Corpse photos 'shock art'


Police continue investigation of morgue incident

By Jane Prendergast and Kristina Goetz
The Cincinnati Enquirer

        The photographer suspected of sneaking around the Hamilton County morgue to pose pictures of corpses has a history of controversial art, including painting with animal blood and photographing dead birds.

        As Cincinnati vice officers continued Monday to investigate Thomas Condon, more details began to emerge about the morgue pictures and about the man who took them.

        Police learned of Mr. Condon's alleged actions last week when a film processing company employee looked closely enough at the negatives to realize they showed dead people posed with objects. Coroner Dr.
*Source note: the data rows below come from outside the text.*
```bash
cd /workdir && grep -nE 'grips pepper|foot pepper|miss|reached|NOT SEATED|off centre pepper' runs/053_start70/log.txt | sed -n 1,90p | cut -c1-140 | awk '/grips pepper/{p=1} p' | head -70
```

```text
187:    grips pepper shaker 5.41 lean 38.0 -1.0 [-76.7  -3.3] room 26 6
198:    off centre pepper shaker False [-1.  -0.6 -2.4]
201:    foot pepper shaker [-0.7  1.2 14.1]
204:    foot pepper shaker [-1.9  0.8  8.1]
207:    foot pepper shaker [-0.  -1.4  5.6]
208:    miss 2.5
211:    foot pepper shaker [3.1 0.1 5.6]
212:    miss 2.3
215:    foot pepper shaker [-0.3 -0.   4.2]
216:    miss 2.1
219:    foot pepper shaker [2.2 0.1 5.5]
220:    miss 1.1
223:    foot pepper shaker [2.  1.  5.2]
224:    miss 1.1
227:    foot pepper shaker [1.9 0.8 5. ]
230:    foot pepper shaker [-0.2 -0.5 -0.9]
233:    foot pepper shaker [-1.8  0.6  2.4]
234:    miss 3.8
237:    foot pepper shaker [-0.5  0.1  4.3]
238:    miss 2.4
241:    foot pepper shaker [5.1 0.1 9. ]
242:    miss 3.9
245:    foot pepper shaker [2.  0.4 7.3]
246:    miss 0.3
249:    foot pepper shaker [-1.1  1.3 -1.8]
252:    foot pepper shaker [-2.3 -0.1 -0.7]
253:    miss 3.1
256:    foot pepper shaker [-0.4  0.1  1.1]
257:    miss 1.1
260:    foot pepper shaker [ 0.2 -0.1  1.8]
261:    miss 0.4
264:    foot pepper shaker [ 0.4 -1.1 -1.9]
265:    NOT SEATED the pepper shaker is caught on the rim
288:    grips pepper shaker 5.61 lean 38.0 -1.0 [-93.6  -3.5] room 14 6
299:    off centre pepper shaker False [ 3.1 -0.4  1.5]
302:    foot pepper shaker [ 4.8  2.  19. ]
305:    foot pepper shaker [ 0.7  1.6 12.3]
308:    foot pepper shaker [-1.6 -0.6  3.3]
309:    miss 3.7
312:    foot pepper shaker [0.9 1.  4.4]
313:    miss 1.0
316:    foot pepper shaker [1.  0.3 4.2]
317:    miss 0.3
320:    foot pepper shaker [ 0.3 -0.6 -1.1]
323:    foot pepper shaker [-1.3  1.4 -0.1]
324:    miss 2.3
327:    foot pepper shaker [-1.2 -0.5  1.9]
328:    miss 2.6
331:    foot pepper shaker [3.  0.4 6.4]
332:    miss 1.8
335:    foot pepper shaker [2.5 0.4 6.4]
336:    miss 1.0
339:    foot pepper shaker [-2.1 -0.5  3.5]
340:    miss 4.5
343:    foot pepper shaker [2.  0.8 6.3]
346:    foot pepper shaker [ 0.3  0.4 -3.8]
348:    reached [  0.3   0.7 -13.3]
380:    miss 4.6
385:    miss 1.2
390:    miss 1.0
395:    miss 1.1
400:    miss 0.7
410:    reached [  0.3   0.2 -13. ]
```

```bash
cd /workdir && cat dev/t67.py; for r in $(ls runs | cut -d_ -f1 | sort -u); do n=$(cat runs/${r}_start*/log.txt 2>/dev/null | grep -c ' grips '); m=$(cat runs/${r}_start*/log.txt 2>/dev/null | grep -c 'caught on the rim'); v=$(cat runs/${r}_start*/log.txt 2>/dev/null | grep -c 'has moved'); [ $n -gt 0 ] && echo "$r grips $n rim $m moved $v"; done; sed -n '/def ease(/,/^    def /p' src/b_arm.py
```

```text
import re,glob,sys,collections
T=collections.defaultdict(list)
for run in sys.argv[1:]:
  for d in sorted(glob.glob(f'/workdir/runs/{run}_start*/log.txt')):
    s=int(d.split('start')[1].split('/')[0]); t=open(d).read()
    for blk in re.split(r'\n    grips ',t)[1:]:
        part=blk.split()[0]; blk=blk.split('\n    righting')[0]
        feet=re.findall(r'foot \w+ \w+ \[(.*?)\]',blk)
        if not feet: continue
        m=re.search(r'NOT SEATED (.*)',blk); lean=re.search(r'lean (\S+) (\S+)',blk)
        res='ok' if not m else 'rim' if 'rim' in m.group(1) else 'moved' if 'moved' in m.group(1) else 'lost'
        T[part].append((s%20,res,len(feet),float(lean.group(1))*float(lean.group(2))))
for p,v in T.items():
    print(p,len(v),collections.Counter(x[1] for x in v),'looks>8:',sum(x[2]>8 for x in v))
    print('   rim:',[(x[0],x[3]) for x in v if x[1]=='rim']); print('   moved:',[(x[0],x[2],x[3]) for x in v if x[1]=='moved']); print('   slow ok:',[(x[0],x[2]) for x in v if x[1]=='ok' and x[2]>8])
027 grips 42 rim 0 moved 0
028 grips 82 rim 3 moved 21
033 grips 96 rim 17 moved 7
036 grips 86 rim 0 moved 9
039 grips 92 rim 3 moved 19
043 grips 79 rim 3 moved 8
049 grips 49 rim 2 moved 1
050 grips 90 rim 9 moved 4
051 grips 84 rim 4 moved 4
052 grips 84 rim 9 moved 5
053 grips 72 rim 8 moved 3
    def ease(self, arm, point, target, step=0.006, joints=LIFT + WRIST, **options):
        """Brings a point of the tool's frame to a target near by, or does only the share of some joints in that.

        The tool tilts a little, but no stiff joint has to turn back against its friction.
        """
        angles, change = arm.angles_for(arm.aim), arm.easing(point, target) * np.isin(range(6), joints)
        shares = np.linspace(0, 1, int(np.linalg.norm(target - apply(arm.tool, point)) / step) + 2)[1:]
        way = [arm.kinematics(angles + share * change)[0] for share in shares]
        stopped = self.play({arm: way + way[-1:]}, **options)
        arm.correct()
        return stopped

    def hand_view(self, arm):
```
Carl Parrott Jr. said the photographer was allowed into the morgue because he was preparing to do a documentary video on a procedure, but that he should not have had unfettered access.

        In some of the photographs, a girl's hand rests

        on an Alice in Wonderland book. In others, an old-fashioned key has been placed between her lips. Other props included a snail shell, a piece of sheet music, a torn piece of paper with the word “will” written on it and a picture of a man showing his muscles on a beach.

        It wasn't the first time Brett Ekre of Robin Imaging Services noticed the work of Mr. Condon, a regular customer. A week or so earlier, he saw pictures of a young boy's body. Those appeared to chronicle an autopsy, he said.

        “The first set was, honestly, even more off the wall, twisted, sick — whatever you want to call it,” he said. “But I honestly didn't think they were real.”

        One of those pictures, he said, showed a boy — after his body was sewn back up — with an apple on his forehead.

        “I guess I just thought, "It's probably just an actress laying there or something,'” Mr. Ekre said.

        Mr. Condon, of Mount Auburn, had not been charged as of Monday.

        The pictures, however, could lead to a variety of charges, according to court documents, including abuse of a corpse, pandering obscenity and illegal use of a minor in nudity-oriented material.

        Mr. Condon did not return several phone calls Monday.

        Hamilton County Commissioner Todd Portune said he wants a full briefing on the incident and will ask to meet with the coroner and county administrator at the Wednesday commission meeting.

        “What transpired ... was highly inappropriate and I think we need to get to the bottom of it and take steps to ensure this does not happen again,” he said.

        Friends and acquaintances described Mr. Condon as a talented photographer known for pushing the envelope since his days as an art student at the School for Creative and Performing Arts.

        “Tom's not doing anything new,” said Ryonen Ignatius, 29, who has known Mr. Condon more than a decade. “I think it's insensitive to the family members that he did what he did, but from an art perspective, there is precedent for it.”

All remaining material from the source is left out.